Extension as a non-formal means of education provides advisory services by the use of an educational process to assist farmers to acquire knowledge and skills to effectively catch up with their own needs and problems they face in their very socio-economic contexts (Khan, 2016). Nowadays, a key universal challenge that requires farmers’ competence is how to make food security possible for the world growing population and to ensure long-lasting sustainable development (Man et al., 2016). The agricultural extension agents must seek solutions to the constraints that limit the efficiency and productivity of other actors in the chain, and the development of cooperative relationships among actors (Ammani and Abdullahi, 2015).

This is important because, it is indicative that Sierra Leone’s inability to achieve food sufficiency and food security  in  rice  production  is  partly  due  to  poor value addition, which is also due to the lack of ability of agricultural extension agents and farmers to develop effective rice value addition technologies.

The general objective of this study was to determine the rice post-harvest training needs of smallholder farmers by the use of the Borich needs assessment model. Specifically, the study sought the following objectives:

1. To identify the socio-demographic characteristics of smallholder farmers

2. To assess the levels of importance attached to rice post-harvest value addition

3. To determine the competence of farmers in rice post-harvest value addition

4. To investigate the training needs of farmers for rice post-harvest value addition.

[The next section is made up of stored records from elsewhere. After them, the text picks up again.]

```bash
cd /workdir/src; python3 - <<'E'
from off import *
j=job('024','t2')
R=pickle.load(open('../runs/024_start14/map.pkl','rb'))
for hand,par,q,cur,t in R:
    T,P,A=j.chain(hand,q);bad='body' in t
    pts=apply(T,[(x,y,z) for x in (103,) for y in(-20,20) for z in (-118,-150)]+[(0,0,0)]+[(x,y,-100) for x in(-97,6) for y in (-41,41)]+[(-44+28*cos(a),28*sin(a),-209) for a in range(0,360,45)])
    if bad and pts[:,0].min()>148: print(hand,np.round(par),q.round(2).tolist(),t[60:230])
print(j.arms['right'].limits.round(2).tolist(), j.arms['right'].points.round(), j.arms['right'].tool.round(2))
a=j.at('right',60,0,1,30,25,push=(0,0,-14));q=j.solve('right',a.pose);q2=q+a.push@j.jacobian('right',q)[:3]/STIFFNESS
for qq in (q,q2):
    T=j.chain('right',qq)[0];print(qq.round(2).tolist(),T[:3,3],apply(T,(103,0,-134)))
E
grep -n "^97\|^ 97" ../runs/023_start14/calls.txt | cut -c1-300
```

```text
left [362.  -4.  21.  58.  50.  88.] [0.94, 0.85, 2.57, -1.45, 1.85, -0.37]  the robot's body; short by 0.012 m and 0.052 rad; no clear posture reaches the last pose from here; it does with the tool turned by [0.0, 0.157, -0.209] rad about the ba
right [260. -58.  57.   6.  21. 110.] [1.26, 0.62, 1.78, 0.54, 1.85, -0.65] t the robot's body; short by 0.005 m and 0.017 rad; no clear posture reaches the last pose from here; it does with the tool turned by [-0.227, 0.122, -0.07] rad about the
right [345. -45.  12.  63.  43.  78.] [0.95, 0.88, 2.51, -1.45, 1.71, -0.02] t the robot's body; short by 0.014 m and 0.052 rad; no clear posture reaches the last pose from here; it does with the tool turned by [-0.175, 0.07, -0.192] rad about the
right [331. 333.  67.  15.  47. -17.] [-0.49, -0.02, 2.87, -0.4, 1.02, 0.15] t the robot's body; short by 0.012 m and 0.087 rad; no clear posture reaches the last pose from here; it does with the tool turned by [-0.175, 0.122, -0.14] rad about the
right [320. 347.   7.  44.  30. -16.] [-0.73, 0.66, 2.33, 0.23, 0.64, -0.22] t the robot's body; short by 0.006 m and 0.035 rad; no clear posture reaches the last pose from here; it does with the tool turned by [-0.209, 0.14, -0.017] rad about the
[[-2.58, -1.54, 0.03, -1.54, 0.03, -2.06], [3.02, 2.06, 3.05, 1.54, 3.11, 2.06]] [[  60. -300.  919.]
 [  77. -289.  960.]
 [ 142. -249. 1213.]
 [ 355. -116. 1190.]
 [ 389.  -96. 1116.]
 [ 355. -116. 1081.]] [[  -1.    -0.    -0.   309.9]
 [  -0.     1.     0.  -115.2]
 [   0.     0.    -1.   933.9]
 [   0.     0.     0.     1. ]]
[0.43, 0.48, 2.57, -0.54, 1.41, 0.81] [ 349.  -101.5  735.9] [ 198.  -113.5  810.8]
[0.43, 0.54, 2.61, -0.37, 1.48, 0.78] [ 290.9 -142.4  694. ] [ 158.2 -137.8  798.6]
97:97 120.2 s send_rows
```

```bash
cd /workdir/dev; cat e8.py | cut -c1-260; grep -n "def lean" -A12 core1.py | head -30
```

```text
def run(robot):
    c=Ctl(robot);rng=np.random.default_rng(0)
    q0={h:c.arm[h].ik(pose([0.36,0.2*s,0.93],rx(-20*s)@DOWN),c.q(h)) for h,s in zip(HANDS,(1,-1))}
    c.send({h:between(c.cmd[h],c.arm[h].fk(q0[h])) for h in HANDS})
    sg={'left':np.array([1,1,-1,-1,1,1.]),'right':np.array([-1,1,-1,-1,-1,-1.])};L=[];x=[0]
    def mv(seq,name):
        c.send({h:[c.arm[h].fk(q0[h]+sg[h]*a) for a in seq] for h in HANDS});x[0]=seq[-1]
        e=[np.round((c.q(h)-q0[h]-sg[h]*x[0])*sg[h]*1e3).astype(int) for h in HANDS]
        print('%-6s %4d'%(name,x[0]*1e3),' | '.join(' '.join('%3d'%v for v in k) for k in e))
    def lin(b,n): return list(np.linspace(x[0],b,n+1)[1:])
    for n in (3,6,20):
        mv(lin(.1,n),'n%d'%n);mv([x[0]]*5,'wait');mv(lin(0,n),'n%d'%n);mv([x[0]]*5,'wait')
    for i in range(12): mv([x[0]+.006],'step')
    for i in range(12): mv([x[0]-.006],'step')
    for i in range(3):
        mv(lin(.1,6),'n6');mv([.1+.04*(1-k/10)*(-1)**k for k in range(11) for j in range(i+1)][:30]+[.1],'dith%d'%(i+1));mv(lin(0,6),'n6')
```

The study area was the Southern Region of Sierra Leone comprising four districts, namely: Bo, Bonthe, Moyamba, and Pujehun. The study focused on the sample size (n) of 400 smallholder farmers. The sample size was determined by the use of the Miller and Brewer (2003) sampling technique formula:

Sample size (n) =  N/1 + N(α)²

where N=sample frame, n = sample size, and α = margin of error at 95% confidence level. With no available data on the total number of smallholder farmers in the region, 157,114 farming households (Statistics Sierra Leone, 2016)were used as the sample frame from which the sample size of 400 farming households was drawn. Each household represented a smallholder farmer giving a total sample size of 400 smallholder farmers. These were randomly and proportionally selected from the four districts of the region that were involved in rice post-harvest value addition who successfully completed the interview. A structured interview schedule consisting of 55 value addition items and their socio-demographic characteristics was administered to farmers and their responses were recorded by the enumerators. Both importance and competence of the farmers were measured on a 5 point Likert-type scale. The ratings for measuring importance were: 1=unimportant, 2=less important, 3=moderately important, 4=important, 5=very important. Similarly, the ratings for measuring competence were on a scale of 1=incapable, 2=less capable, 3=moderate, 4=capable, and 5=highly capable. The face validity of the interview schedule was made by my supervisors in the Department of Agricultural Economics and Extension, University of Cape Coast, Ghana. The two thesis supervisors thoroughly reviewed the items in the research instrument by ensuring that all items in the instrument were aligned with the specific objectives of the study. The outcome of the assessment by the supervisors was their joint approval of the instrument to undertake the research. The Cronbach Alpha Reliability Test Coefficients for the interview schedule ranged from the least value of 0.674 to 0.971 as the highest of the 10 constructs. Averagely, the Cronbach Alpha Reliability Test Coefficients was 0.79 which shows that the instrument had an internal consistency and was therefore reliable. Data were processed with the aid of the Statistical Package for Social Science (IBM SPSS) version 25.0 software. Descriptive statistics which involved frequencies, percentages, means, and standard deviations were utilized in data analysis.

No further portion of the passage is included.